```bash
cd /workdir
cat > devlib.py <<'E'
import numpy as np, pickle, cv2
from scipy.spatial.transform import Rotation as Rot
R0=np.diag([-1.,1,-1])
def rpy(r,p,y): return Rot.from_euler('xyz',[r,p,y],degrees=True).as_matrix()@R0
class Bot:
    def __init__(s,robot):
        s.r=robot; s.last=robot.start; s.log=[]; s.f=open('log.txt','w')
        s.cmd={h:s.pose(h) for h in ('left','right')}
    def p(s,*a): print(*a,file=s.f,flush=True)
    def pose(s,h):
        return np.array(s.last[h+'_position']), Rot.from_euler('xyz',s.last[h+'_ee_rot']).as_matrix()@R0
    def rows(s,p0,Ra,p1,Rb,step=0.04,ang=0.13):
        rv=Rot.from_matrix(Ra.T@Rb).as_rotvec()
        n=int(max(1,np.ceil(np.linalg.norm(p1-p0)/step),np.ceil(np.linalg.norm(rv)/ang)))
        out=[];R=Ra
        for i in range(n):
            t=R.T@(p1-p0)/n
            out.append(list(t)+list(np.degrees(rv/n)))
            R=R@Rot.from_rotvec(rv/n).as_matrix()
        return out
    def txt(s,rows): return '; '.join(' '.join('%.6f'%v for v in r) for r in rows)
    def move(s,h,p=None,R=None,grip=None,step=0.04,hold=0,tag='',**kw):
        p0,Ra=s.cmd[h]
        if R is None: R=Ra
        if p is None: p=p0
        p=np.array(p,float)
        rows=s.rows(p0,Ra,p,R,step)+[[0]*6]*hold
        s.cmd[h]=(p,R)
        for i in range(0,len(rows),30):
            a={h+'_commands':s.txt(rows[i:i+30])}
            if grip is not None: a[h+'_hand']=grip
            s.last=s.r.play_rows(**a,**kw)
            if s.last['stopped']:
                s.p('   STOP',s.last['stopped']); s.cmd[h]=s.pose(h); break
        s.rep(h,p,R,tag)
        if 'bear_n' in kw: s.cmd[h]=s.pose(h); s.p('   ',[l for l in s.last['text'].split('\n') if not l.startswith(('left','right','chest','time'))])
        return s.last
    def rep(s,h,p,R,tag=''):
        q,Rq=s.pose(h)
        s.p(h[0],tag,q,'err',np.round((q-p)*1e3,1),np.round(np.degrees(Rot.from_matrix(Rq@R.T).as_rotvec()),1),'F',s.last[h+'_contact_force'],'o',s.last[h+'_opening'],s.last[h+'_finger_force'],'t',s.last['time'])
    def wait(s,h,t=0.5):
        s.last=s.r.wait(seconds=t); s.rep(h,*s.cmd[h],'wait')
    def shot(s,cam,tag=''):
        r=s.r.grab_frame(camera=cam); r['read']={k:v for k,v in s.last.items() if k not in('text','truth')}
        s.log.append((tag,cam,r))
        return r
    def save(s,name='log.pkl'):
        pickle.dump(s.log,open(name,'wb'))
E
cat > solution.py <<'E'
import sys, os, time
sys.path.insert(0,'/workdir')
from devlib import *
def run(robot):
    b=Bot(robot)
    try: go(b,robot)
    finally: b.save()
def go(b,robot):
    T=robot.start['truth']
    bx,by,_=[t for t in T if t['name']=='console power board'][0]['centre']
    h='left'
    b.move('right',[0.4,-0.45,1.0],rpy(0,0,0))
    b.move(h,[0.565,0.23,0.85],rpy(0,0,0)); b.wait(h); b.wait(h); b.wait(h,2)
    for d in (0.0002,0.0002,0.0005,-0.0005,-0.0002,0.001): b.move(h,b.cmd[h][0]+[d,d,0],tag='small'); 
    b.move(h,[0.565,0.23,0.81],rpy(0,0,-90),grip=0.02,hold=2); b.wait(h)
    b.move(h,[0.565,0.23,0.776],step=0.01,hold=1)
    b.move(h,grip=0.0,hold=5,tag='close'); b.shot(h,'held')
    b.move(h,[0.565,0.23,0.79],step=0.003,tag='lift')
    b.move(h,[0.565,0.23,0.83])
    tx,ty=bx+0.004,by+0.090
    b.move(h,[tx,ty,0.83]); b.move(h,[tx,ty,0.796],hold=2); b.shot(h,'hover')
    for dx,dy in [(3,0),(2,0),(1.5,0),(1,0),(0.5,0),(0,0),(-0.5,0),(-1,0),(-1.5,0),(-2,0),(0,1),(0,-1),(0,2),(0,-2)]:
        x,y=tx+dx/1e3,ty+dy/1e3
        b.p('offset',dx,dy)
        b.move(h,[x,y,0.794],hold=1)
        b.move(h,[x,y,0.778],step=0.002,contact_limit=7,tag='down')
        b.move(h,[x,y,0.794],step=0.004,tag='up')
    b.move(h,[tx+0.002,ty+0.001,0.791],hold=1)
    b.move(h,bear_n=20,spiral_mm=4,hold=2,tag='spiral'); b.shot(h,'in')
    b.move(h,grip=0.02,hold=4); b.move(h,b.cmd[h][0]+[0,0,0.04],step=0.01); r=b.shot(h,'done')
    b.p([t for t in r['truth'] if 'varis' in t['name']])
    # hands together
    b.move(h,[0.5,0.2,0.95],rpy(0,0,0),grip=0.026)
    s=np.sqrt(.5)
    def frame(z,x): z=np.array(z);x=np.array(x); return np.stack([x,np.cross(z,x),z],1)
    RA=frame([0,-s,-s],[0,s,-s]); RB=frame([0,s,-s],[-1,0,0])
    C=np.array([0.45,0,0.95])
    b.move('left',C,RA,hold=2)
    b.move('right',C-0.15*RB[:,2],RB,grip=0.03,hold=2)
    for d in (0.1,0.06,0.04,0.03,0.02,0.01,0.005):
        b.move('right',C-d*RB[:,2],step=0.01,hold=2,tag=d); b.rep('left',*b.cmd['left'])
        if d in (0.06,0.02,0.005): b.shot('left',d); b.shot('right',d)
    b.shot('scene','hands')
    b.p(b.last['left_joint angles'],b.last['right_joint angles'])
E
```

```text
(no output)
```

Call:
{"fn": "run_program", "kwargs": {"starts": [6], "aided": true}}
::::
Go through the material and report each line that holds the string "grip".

    def move(s,h,p=None,R=None,grip=None,step=0.04,hold=0,tag='',**kw):
            if grip is not None: a[h+'_hand']=grip
    b.move(h,[0.565,0.23,0.81],rpy(0,0,-90),grip=0.02,hold=2); b.wait(h)
    b.move(h,grip=0.0,hold=5,tag='close'); b.shot(h,'held')
    b.move(h,grip=0.02,hold=4); b.move(h,b.cmd[h][0]+[0,0,0.04],step=0.01); r=b.shot(h,'done')
    b.move(h,[0.5,0.2,0.95],rpy(0,0,0),grip=0.026)
    b.move('right',C-0.15*RB[:,2],RB,grip=0.03,hold=2)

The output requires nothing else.